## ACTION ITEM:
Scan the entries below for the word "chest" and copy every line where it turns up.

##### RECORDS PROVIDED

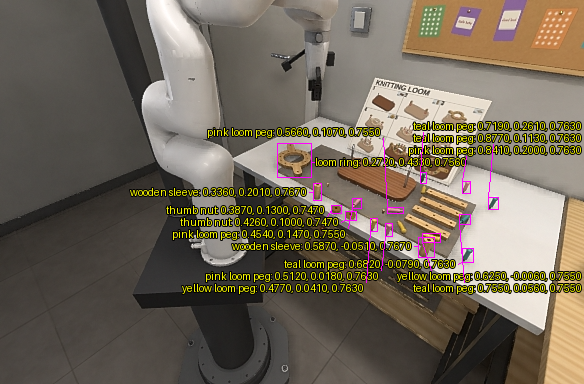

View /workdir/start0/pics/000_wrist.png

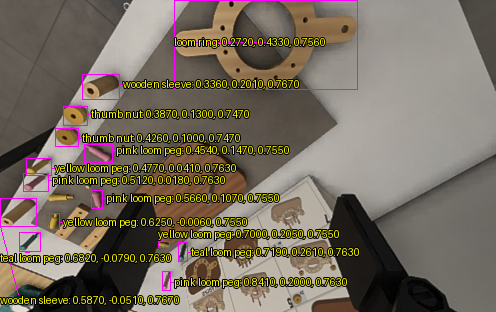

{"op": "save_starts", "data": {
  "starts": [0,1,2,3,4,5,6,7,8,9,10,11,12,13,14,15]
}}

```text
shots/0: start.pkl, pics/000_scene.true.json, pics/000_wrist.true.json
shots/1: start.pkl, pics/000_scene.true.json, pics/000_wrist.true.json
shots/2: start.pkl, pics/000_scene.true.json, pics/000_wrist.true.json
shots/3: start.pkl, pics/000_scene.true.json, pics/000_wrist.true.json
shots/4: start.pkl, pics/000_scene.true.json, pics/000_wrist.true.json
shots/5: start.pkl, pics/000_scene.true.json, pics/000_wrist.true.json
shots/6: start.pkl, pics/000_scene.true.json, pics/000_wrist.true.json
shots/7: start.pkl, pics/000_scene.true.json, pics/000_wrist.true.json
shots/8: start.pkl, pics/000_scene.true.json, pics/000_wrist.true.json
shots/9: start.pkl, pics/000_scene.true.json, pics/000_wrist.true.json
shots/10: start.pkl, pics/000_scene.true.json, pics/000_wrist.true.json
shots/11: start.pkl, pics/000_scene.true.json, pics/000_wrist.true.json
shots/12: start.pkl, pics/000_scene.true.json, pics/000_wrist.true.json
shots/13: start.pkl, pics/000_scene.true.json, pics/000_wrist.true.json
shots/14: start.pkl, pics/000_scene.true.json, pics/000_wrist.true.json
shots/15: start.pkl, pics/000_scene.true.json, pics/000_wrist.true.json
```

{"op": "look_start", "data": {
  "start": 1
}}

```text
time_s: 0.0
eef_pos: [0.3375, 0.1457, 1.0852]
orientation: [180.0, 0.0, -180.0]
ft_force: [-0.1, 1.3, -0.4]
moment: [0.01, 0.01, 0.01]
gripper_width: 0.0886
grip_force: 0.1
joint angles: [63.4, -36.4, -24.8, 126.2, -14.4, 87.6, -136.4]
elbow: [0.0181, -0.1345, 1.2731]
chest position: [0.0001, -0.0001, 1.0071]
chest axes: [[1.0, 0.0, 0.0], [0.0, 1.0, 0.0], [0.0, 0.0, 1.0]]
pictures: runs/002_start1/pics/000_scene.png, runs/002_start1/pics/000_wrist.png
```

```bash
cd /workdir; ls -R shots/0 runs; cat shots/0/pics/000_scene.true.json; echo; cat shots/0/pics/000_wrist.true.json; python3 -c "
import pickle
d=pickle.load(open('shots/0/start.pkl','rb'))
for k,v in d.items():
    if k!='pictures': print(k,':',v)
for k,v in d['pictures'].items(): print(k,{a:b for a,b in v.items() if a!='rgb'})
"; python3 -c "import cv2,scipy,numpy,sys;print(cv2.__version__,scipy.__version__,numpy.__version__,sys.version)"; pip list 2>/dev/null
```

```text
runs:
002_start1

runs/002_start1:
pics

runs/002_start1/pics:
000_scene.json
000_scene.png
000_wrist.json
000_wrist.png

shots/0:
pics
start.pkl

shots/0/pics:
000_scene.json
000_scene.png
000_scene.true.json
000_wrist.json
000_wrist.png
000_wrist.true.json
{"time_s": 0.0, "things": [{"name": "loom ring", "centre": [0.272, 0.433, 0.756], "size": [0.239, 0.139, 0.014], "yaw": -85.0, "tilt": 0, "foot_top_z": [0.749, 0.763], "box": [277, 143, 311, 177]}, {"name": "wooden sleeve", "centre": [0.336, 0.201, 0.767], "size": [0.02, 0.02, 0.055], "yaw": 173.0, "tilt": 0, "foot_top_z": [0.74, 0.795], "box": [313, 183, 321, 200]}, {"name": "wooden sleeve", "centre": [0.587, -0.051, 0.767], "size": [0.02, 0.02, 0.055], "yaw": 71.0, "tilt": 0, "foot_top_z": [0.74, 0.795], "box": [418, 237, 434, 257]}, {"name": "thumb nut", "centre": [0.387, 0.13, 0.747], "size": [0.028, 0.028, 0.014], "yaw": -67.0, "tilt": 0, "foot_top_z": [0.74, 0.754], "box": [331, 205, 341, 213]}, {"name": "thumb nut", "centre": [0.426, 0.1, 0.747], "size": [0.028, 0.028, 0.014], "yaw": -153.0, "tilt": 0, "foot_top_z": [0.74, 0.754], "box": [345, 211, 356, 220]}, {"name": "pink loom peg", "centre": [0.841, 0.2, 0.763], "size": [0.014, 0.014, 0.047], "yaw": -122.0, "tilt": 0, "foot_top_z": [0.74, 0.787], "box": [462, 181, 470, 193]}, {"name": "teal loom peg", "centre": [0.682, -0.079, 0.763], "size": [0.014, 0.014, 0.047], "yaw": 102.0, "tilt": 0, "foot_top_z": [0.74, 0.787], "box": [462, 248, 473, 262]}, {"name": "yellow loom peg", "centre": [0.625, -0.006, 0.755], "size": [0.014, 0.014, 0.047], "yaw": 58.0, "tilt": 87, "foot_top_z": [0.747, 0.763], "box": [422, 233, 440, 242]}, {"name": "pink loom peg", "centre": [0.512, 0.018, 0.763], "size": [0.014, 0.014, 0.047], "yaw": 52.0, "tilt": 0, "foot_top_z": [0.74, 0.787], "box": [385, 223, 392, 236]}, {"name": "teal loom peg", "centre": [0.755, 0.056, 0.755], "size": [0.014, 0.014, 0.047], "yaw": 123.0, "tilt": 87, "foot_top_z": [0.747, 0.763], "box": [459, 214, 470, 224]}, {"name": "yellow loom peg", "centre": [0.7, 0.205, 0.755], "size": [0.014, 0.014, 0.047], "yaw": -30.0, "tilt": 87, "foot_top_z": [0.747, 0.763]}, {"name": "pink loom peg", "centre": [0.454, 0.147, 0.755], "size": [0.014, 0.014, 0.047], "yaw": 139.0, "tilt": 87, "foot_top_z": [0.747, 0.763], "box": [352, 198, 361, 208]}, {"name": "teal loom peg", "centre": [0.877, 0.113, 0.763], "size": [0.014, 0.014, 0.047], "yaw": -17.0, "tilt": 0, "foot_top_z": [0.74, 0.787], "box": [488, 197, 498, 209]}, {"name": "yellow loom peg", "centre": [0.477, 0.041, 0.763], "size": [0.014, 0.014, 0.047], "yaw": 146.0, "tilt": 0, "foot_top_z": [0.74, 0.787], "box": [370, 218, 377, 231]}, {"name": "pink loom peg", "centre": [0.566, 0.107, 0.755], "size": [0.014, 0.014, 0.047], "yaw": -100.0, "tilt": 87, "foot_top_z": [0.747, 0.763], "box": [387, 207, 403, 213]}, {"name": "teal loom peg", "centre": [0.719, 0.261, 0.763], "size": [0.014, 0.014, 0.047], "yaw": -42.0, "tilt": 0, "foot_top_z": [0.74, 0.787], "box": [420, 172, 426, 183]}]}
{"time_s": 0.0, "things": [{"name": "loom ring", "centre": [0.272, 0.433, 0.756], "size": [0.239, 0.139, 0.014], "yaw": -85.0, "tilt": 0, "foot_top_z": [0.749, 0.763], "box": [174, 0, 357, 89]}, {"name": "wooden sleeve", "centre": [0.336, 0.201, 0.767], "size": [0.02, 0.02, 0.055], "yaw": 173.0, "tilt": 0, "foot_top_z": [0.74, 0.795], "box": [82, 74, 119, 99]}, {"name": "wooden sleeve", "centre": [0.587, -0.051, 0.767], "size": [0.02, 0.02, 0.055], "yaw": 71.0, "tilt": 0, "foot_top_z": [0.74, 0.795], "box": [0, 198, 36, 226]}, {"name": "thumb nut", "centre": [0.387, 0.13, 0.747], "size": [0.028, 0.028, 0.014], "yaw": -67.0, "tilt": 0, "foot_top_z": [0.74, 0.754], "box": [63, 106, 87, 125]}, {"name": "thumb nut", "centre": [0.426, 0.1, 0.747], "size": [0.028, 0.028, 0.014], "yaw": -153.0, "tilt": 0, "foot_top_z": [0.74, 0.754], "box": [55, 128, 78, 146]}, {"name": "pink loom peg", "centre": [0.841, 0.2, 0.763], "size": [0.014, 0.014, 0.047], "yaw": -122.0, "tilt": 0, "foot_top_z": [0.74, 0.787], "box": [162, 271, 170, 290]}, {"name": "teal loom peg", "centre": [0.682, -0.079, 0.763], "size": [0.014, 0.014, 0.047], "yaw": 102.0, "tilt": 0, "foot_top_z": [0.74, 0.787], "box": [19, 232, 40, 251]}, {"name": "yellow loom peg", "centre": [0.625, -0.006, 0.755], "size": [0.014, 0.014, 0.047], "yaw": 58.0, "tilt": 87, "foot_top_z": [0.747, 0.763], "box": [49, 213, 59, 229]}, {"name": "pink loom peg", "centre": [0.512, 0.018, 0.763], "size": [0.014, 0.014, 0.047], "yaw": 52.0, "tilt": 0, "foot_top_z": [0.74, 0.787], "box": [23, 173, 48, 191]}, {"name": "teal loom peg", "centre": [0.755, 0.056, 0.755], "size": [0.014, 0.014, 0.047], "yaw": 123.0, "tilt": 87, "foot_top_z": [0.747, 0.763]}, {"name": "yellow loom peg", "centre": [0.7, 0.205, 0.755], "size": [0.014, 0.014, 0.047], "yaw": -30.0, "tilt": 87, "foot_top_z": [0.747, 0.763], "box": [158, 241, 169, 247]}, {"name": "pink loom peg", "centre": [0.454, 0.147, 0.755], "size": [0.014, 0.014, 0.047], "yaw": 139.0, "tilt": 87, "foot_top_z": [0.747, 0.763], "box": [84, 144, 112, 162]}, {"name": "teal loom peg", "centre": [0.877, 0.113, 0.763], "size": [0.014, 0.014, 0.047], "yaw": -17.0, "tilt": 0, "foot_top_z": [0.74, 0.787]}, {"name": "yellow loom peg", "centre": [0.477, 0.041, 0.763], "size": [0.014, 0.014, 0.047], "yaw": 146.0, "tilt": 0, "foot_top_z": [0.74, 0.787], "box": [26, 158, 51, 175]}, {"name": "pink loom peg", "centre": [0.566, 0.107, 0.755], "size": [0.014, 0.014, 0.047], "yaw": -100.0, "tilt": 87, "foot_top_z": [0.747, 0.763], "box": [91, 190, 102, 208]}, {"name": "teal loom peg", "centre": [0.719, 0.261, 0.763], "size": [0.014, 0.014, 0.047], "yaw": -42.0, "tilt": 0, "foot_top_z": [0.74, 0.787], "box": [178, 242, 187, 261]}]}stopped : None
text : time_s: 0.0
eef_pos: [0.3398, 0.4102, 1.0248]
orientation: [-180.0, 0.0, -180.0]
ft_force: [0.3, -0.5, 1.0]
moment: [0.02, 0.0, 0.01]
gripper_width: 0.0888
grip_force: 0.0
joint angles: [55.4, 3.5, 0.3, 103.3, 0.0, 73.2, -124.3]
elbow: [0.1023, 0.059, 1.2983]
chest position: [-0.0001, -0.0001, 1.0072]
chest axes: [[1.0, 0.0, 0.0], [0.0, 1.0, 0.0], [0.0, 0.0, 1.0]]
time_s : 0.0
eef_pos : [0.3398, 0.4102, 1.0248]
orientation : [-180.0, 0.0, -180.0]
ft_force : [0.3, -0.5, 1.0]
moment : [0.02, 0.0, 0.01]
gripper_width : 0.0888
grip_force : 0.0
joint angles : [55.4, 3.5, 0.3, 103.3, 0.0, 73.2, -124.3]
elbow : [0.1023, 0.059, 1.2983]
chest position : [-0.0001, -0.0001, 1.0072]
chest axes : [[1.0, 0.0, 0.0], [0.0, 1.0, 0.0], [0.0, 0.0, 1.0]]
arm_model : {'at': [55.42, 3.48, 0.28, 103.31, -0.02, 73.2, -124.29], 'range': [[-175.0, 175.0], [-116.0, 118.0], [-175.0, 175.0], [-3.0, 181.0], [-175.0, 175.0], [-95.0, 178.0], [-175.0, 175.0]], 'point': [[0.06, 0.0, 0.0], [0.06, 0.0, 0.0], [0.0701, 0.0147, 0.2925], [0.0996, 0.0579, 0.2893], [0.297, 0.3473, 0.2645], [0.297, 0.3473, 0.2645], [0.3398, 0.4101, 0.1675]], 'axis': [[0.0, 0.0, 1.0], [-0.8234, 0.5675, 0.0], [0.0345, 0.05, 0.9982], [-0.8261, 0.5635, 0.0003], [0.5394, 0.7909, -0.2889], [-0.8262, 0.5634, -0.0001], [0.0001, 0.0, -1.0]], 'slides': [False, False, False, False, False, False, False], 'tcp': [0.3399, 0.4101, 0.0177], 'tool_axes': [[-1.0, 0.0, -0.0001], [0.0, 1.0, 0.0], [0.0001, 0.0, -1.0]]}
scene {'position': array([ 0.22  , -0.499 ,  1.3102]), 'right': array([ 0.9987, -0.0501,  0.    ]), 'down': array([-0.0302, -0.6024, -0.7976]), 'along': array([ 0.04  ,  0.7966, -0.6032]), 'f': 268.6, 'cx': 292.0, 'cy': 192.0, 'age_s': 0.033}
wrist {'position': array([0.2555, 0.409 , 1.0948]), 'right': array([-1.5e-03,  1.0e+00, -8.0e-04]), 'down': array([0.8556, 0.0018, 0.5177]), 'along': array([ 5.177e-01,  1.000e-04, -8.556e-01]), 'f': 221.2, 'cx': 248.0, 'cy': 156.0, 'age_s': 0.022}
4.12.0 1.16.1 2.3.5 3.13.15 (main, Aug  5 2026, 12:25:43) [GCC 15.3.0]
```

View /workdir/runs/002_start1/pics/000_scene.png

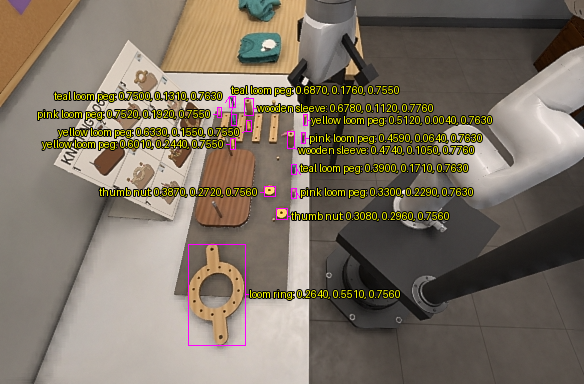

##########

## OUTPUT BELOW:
chest position: [0.0001, -0.0001, 1.0071]
chest axes: [[1.0, 0.0, 0.0], [0.0, 1.0, 0.0], [0.0, 0.0, 1.0]]
chest position: [-0.0001, -0.0001, 1.0072]
chest axes: [[1.0, 0.0, 0.0], [0.0, 1.0, 0.0], [0.0, 0.0, 1.0]]
chest position : [-0.0001, -0.0001, 1.0072]
chest axes : [[1.0, 0.0, 0.0], [0.0, 1.0, 0.0], [0.0, 0.0, 1.0]]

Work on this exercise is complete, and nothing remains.